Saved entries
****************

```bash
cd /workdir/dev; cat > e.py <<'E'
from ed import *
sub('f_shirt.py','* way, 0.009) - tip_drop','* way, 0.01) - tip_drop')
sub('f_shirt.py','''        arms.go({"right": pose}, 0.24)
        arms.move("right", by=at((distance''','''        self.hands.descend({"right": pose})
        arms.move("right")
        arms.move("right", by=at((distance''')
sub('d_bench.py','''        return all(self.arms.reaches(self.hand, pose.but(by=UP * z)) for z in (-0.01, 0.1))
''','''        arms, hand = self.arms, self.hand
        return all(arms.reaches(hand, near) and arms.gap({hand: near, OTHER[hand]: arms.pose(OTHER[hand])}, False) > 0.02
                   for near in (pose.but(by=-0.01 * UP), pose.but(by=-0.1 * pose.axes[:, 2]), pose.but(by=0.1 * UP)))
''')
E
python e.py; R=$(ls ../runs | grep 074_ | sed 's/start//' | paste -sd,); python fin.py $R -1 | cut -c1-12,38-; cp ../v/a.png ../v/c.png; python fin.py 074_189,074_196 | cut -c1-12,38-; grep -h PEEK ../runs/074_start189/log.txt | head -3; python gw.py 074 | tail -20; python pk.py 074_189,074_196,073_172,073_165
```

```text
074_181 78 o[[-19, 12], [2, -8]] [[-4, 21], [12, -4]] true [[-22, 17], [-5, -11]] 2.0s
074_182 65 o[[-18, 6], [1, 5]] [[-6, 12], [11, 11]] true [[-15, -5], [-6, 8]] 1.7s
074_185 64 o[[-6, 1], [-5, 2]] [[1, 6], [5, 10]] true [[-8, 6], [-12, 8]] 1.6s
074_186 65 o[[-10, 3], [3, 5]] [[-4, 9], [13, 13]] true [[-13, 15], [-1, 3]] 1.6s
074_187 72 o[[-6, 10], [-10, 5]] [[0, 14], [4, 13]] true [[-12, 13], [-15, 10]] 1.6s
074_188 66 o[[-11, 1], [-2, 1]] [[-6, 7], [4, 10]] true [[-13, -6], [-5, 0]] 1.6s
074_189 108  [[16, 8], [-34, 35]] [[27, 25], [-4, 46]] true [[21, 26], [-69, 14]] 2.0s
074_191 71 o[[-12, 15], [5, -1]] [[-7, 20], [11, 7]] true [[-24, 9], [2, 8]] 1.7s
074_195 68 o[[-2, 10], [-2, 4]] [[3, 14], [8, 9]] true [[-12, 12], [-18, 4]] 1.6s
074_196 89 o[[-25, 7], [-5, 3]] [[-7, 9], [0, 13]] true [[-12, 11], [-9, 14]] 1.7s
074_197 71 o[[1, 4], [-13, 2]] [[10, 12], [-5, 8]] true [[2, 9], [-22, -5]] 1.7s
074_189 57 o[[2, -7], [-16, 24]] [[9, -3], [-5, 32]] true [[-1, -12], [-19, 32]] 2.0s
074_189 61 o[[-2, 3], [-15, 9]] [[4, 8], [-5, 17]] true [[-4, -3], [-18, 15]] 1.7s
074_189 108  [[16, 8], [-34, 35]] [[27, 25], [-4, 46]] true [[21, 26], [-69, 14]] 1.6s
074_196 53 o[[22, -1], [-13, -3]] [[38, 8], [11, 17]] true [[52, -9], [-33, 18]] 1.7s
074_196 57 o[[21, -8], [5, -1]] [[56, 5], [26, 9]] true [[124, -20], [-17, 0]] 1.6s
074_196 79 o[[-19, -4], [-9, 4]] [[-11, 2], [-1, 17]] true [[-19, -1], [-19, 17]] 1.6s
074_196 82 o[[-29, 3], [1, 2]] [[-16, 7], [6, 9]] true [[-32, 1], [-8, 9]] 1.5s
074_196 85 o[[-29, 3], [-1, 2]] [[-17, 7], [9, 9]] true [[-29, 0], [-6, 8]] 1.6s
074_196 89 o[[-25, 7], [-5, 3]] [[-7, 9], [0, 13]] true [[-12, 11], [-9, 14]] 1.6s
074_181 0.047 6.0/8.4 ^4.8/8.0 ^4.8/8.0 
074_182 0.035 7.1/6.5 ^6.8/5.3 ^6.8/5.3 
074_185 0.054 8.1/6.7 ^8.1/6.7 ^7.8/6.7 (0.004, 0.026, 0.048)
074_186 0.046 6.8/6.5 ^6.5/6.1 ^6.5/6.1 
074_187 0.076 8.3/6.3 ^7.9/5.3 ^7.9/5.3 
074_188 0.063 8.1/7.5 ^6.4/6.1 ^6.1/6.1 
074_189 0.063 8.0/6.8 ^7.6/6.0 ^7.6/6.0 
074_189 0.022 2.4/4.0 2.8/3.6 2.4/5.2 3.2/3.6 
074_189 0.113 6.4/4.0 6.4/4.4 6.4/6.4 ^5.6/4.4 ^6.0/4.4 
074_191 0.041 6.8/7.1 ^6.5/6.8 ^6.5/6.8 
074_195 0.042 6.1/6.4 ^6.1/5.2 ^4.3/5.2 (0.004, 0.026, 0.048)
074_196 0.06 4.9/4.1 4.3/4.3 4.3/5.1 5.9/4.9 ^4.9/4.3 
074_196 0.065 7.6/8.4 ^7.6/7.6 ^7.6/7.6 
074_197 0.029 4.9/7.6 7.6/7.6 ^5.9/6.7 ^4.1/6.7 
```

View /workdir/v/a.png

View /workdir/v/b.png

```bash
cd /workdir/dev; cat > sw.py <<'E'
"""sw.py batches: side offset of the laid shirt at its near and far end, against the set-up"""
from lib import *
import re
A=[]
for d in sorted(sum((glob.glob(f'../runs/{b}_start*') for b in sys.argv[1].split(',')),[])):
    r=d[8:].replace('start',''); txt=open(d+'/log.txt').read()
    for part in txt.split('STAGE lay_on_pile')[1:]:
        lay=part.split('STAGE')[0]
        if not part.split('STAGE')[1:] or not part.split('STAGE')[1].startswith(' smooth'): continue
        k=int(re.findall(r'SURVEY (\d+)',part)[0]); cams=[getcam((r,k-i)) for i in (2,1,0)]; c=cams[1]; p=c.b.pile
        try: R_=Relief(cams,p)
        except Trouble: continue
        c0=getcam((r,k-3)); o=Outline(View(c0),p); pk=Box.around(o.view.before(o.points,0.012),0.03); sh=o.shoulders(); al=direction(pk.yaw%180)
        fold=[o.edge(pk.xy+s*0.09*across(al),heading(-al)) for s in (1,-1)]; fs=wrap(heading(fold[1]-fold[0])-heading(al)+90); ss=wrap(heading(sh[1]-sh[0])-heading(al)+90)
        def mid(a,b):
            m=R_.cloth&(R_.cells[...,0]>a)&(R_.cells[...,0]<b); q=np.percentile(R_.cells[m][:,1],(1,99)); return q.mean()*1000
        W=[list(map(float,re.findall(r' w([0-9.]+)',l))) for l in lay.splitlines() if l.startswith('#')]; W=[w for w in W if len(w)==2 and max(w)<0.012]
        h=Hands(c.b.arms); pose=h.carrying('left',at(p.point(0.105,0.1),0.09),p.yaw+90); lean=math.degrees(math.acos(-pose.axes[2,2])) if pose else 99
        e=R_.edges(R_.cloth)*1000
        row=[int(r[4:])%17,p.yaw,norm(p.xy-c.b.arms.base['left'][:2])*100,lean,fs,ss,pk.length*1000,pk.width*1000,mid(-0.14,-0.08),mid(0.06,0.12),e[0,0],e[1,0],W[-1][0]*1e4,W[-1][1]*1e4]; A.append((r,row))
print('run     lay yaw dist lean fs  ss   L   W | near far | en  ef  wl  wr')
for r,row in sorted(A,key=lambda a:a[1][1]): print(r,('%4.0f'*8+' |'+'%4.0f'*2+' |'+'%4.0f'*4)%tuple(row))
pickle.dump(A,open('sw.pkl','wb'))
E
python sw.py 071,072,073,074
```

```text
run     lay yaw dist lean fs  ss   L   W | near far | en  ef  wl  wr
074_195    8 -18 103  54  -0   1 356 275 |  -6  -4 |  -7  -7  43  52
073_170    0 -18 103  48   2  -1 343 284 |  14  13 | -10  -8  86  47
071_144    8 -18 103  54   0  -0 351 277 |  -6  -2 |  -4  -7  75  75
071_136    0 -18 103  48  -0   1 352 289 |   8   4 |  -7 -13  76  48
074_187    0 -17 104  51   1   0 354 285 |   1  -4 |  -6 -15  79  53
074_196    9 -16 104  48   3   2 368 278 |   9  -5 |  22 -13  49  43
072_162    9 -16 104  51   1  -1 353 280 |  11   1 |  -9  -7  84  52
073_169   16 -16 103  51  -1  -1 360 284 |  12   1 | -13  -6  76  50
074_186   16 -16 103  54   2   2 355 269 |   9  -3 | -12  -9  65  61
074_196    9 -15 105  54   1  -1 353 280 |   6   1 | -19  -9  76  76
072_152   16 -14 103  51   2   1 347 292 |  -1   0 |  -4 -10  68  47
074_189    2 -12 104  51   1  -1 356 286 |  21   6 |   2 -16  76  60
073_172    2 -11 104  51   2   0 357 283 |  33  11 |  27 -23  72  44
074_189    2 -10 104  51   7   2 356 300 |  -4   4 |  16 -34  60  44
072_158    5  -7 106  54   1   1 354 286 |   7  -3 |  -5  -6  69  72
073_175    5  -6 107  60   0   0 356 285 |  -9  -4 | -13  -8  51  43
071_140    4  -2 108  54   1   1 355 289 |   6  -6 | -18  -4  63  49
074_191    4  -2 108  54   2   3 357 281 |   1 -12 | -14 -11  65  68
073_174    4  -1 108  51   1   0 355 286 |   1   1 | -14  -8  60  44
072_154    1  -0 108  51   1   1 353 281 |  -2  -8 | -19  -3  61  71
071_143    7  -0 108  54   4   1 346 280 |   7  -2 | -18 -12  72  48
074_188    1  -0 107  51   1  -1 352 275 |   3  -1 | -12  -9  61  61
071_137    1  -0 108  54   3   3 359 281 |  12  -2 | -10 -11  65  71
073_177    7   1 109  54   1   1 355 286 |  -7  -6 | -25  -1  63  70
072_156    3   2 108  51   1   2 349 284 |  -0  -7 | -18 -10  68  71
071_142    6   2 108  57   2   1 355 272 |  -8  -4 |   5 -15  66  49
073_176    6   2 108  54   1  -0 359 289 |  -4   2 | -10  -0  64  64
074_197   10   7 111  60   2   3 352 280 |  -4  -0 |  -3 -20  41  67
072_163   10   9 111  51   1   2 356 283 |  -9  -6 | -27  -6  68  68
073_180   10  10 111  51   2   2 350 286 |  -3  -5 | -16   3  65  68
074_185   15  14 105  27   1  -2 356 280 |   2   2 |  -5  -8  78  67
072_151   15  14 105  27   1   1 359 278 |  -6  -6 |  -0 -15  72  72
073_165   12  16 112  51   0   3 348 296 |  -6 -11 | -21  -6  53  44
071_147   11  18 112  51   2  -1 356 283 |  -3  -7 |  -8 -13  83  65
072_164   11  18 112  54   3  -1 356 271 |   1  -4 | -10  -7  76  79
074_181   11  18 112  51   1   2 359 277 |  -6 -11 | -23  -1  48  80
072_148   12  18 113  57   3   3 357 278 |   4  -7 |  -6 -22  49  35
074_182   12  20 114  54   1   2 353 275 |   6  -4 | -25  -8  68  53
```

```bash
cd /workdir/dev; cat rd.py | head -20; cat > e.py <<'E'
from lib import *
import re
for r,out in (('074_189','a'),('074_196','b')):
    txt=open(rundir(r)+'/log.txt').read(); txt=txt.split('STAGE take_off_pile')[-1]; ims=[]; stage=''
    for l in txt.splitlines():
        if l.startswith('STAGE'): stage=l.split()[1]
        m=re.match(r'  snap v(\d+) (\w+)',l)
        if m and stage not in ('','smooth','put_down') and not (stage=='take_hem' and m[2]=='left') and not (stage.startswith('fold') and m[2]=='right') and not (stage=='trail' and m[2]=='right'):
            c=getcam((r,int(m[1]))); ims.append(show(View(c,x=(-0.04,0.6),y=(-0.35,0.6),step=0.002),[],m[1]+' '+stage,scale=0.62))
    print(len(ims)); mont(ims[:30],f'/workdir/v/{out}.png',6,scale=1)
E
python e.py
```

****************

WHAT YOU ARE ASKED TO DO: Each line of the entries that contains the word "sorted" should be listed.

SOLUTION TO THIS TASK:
for d in sorted(sum((glob.glob(f'../runs/{b}_start*') for b in sys.argv[1].split(',')),[])):
for r,row in sorted(A,key=lambda a:a[1][1]): print(r,('%4.0f'*8+' |'+'%4.0f'*2+' |'+'%4.0f'*4)%tuple(row))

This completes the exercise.